Узнаем мы из мемуаров Драшусовой и о судьбе самого Николая Рюмина: «Можно ли было ожидать, что и такое громадное состояние пошатнется? Всегда находятся люди, которые умеют эксплуатировать богачей и наживаться на их счет. Н.Г. Рюмин много проиграл в карты, много прожил, много потерял на разных предприятиях. Казалось бы, для чего при таком богатстве пускаться в спекуляции? Неужели из желания еще больше разбогатеть? Как бы то ни было, но после его смерти дела оказались совершенно расстроенными. Вдова продолжала жить в великолепном своем доме, где сохранилась наружная прежняя обстановка, для чего прибегали к большим усилиям. Со смертью Елены Федоровны все рухнуло, и из колоссального состояния осталось очень немного».
У Рюминых было пять дочерей: Прасковья, Любовь, Вера, Екатерина и Мария: «Несмотря на светскую тщеславную жизнь, беспрерывные развлечения и суету, девицы Рюмины были вполне хорошо воспитаны, религиозны, с серьезным направлением и вовсе не увлекались светом».
«Старый, мрачный дом на Воздвиженке», – пишет Лев Толстой в «Войне и мире». Но сегодня этот дом вовсе не пугает нас – более того, он вызывает пристальный интерес. И все это благодаря архитекторам К.В. Терскому и П.А. Заруцкому. Первый из них в 1897 г. приложил руку к фасаду, придав его внешнему виду изящество и элегантность. Второй же зодчий в 1907 г. пристроил корпус по Крестовоздвиженскому переулку, а общую архитектурную законченность ансамбля он подчеркнул башенкой, выделяющей угол дома.

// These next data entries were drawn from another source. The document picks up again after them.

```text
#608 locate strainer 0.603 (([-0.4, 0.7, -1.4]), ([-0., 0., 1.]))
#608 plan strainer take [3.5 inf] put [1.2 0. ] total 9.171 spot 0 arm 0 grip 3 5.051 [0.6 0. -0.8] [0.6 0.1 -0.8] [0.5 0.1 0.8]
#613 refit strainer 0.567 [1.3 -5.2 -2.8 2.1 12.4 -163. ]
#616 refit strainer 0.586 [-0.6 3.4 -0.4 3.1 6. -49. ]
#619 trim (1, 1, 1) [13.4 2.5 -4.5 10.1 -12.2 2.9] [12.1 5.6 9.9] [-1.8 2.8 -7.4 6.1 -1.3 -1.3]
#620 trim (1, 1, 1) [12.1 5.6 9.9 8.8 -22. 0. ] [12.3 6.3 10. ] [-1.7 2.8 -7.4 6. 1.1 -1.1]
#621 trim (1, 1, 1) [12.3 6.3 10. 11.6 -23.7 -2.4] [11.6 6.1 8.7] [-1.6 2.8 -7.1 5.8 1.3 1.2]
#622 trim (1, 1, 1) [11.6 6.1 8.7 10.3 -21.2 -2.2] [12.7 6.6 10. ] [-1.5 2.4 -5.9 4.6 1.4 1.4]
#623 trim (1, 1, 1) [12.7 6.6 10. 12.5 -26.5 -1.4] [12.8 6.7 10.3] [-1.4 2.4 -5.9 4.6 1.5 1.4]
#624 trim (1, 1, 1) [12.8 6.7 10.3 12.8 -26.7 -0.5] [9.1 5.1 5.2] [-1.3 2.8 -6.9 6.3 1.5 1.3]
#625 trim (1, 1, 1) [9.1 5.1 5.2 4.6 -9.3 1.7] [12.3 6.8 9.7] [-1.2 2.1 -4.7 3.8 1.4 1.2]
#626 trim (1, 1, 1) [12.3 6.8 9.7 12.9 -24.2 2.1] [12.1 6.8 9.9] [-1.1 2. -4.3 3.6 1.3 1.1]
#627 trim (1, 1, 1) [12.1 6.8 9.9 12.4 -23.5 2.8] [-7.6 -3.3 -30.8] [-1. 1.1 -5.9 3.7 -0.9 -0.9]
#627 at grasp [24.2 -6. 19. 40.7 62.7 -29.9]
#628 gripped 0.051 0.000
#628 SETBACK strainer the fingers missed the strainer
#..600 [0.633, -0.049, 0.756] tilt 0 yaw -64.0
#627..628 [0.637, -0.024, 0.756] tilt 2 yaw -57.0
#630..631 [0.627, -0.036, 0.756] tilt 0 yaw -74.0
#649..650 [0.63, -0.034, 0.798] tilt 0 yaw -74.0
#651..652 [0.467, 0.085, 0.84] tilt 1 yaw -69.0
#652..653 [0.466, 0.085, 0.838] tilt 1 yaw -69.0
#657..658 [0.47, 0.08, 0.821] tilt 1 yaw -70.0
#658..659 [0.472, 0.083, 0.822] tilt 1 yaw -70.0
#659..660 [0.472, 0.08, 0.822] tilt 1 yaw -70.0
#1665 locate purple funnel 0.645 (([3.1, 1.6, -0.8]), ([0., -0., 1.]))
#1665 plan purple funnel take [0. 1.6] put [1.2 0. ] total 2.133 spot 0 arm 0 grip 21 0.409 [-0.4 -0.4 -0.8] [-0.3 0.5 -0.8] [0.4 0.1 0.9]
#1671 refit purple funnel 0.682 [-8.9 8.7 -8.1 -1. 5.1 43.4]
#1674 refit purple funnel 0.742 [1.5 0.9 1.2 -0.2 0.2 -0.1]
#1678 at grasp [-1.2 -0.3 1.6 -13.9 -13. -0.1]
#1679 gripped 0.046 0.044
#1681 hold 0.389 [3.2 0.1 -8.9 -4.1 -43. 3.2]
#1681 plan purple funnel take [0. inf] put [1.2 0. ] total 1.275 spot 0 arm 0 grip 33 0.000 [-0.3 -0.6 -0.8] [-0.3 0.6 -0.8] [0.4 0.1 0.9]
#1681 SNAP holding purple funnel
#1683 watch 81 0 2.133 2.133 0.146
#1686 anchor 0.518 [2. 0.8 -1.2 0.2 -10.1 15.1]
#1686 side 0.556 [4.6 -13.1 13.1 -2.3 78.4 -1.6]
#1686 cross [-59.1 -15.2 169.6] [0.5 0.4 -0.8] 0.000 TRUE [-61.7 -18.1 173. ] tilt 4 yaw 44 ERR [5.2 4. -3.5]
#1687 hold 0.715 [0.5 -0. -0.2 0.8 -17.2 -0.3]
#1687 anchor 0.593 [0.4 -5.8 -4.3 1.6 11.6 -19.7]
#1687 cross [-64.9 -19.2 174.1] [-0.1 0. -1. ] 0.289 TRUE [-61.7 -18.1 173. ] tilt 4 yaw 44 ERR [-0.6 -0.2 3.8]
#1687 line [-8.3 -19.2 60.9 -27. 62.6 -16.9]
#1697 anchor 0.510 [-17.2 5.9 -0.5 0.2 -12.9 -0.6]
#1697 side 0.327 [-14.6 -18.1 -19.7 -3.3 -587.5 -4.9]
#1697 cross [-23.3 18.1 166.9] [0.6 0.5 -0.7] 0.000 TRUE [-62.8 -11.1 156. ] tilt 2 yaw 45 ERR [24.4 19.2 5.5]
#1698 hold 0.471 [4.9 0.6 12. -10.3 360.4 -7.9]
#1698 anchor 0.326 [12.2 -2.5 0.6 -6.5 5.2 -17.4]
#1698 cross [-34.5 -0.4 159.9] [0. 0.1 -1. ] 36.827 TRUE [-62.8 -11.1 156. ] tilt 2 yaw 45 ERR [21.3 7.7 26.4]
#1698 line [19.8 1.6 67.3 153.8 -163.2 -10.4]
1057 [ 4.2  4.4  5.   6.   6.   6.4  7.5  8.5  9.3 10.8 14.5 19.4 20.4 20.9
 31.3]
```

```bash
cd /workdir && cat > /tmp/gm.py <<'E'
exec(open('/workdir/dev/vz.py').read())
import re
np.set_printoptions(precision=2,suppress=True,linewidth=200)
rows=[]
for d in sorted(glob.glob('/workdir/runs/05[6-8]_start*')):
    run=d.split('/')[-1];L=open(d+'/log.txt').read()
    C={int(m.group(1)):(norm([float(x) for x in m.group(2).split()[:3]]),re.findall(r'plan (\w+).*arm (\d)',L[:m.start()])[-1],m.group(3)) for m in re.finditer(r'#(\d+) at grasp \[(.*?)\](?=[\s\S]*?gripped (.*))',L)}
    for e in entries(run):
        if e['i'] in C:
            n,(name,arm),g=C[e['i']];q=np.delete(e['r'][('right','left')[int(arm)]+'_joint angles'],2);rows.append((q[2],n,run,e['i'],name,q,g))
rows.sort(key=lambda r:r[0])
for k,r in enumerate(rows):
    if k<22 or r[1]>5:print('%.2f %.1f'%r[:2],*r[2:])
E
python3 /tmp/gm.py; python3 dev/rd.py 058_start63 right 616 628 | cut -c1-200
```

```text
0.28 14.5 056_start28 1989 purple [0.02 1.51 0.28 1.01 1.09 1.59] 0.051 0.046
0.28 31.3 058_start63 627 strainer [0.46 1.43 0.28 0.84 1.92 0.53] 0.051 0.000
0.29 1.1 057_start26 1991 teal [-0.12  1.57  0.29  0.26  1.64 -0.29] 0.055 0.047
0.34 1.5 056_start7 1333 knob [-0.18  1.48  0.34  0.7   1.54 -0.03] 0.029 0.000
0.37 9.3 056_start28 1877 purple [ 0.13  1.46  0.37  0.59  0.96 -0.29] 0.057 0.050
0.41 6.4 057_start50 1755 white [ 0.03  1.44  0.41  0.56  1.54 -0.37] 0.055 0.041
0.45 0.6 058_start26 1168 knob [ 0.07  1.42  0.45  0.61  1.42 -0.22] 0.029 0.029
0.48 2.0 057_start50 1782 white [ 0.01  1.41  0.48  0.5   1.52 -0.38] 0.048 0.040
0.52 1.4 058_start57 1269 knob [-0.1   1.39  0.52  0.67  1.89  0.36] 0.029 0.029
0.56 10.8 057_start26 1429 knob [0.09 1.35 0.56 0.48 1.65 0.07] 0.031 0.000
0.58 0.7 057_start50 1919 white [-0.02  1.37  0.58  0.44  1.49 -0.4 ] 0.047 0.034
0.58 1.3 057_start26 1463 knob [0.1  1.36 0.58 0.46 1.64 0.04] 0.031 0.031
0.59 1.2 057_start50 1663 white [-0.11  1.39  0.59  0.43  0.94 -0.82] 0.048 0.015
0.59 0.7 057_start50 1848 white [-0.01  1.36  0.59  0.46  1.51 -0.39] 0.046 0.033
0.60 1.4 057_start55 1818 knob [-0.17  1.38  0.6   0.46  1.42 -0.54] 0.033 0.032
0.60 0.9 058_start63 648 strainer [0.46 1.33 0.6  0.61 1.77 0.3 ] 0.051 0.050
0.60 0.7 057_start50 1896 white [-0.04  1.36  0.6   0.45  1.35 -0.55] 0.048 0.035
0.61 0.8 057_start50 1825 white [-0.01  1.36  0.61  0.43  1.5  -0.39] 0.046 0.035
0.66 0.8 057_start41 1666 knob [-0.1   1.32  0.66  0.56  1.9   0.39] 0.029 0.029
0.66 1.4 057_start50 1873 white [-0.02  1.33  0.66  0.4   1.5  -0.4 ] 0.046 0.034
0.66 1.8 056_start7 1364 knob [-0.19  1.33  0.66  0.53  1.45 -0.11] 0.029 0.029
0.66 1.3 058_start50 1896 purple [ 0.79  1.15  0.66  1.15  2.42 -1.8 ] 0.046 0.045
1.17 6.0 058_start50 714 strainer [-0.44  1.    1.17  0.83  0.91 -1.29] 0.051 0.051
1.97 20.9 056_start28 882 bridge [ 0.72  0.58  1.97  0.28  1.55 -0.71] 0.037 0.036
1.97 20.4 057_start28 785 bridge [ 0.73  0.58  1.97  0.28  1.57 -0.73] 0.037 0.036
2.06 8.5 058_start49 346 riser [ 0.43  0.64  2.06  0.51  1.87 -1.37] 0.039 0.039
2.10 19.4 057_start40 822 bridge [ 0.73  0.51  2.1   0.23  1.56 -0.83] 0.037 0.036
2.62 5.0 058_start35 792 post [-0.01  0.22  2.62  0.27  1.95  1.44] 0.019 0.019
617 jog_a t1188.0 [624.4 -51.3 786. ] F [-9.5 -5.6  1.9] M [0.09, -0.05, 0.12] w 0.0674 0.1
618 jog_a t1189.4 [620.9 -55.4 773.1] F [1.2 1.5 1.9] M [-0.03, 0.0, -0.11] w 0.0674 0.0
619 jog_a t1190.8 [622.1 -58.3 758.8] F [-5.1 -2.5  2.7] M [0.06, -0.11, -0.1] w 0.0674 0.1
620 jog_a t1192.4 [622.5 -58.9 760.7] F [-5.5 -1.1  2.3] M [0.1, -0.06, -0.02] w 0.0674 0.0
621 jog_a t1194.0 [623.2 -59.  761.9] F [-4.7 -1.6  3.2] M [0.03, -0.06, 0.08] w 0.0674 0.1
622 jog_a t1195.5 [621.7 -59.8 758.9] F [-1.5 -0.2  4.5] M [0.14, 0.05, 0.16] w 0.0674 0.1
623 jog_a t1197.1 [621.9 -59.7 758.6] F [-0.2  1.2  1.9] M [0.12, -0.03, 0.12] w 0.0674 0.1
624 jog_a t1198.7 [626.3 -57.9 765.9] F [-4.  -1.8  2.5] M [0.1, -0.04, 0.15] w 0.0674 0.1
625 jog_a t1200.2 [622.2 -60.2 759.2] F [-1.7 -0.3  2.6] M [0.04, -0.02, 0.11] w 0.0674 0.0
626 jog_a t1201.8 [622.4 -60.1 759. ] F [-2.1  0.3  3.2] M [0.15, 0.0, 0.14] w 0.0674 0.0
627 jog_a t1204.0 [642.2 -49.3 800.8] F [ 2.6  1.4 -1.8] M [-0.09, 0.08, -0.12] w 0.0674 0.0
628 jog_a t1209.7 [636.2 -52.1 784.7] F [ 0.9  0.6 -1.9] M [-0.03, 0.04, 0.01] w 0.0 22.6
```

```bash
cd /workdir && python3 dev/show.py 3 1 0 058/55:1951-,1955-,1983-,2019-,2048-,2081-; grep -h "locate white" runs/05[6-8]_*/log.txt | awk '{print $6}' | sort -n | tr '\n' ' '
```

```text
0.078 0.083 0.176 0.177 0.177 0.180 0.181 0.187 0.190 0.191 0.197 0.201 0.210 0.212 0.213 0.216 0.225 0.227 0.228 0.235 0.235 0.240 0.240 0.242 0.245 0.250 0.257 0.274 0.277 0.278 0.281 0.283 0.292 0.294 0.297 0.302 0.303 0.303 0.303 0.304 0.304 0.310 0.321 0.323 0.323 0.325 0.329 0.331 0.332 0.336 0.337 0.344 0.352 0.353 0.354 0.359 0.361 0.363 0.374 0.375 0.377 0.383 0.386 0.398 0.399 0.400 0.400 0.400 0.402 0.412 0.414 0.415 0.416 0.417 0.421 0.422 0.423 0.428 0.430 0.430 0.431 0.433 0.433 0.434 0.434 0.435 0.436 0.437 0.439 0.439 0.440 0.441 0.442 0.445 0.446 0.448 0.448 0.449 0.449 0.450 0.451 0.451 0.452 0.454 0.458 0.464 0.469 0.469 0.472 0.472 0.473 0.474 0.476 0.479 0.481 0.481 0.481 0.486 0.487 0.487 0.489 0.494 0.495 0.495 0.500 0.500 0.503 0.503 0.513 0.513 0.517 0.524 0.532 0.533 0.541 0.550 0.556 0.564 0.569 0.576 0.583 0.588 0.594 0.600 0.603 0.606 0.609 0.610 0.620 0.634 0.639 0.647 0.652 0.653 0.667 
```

Дом Болконского, а кто-то говорит – Волконского. И так, и этак правильно. Как дом старого князя Болконского, это здание увековечено автором в романе «Война и мир» (в этом доме решалась судьба брака княжны Марьи и Николая Ростова).
И домом Волконского этот особняк тоже был.
Князь Николай Сергеевич Волконский (1753–1821) прикупил этот дом в 1816 г., задолго до рождения своего внука – Льва Толстого. Еще в середине XVIII в. здешним участком владели князья Шаховские. В 1774 г. его обладателем стал генерал-поручик В.В. Грушецкий. Его дочь, П.В. Муравьева-Апостол, и продала дом князю Н.С. Волконскому.
Волконский владел домом пять лет. «Князь Н.С. Волконский должен нас интересовать не только потому, что он дед Л.Н. Толстого и что его внук наследовал некоторые черты его характера, но также как один из видных и типических представителей своей эпохи и своей среды, как прототип кн. Николая Андреевича Болконского в «Войне и мире», – так начал рассказ о Н.С. Волконском сын писателя Сергей Львович Толстой в своей книге «Мать и дед Л.Н. Толстого».
6
Название улицы происходит от монастыря Воздвижения Честного Креста Господня, основанного в 1450 г. (в 1812 г. монастырь сожгли наполеоновские солдаты). Воздвиженка, ставшая началом дороги на Смоленск, в XV–XVI вв. была известна и под названием Орбат, сегодня этим словом наречена другая московская улица – Арбат. На Воздвиженке селились представители московской знати, близкой к царскому двору (XV–XVII вв.), а позднее – богатейшие фабриканты (XIX в.).